Kasapi, Melpomeni; Xu, Kexin; Ebbels, Timothy M D; O'Regan, Declan P; Ware, James S; Posma, Joram M.
Afiliación
  • Kasapi M; Section of Bioinformatics, Division of Systems Medicine, Department of Metabolism, Digestion, and Reproduction, Faculty of Medicine, Imperial College London, London W12 0NN, United Kingdom.
  • Xu K; Faculty of Medicine, National Heart & Lung Institute, Imperial College London, London W12 0NN, United Kingdom.
  • Ebbels TMD; MRC London Institute of Medical Sciences, Imperial College London, London W12 0HS, United Kingdom.
  • O'Regan DP; Section of Bioinformatics, Division of Systems Medicine, Department of Metabolism, Digestion, and Reproduction, Faculty of Medicine, Imperial College London, London W12 0NN, United Kingdom.
  • Ware JS; Section of Bioinformatics, Division of Systems Medicine, Department of Metabolism, Digestion, and Reproduction, Faculty of Medicine, Imperial College London, London W12 0NN, United Kingdom.
  • Posma JM; Faculty of Medicine, National Heart & Lung Institute, Imperial College London, London W12 0NN, United Kingdom.

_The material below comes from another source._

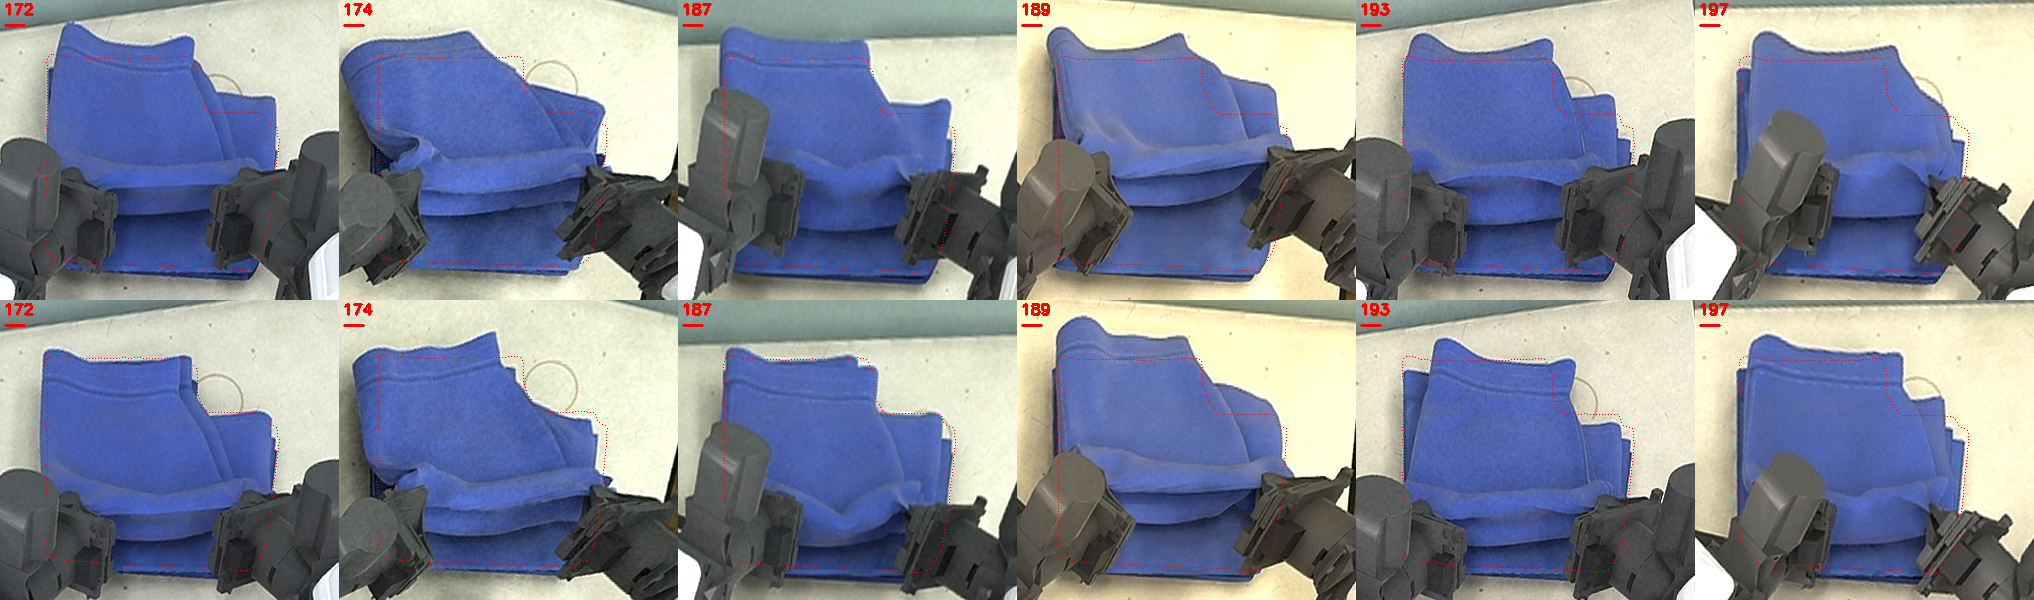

Bioinformatics ; 40(3)2024 03 04.
Article en En | MEDLINE | ID: mdl-38383048
ABSTRACT
MOTIVATION Random forests (RFs) can deal with a large number of variables, achieve reasonable prediction scores, and yield highly interpretable feature importance values. As such, RFs are appropriate models for feature selection and further dimension reduction. However, RFs are often not appropriate for correlated datasets due to their mode of selecting individual features for splitting. Addressing correlation relationships in high-dimensional datasets is imperative for reducing the number of variables that are assigned high importance, hence making the dimension reduction most efficient. Here, we propose the LAtent VAriable Stochastic Ensemble of Trees (LAVASET) method that derives latent variables based on the distance characteristics of each feature and aims to incorporate the correlation factor in the splitting step.

RESULTS:

Without compromising on performance in the majority of examples, LAVASET outperforms RF by accurately determining feature importance across all correlated variables and ensuring proper distribution of importance values. LAVASET yields mostly non-inferior prediction accuracies to traditional RFs when tested in simulated and real 1D datasets, as well as more complex and high-dimensional 3D datatypes. Unlike traditional RFs, LAVASET is unaffected by single 'important' noisy features (false positives), as it considers the local neighbourhood. LAVASET, therefore, highlights neighbourhoods of features, reflecting real signals that collectively impact the model's predictive ability. AVAILABILITY AND IMPLEMENTATION LAVASET is freely available as a standalone package from https//github.com/melkasapi/LAVASET.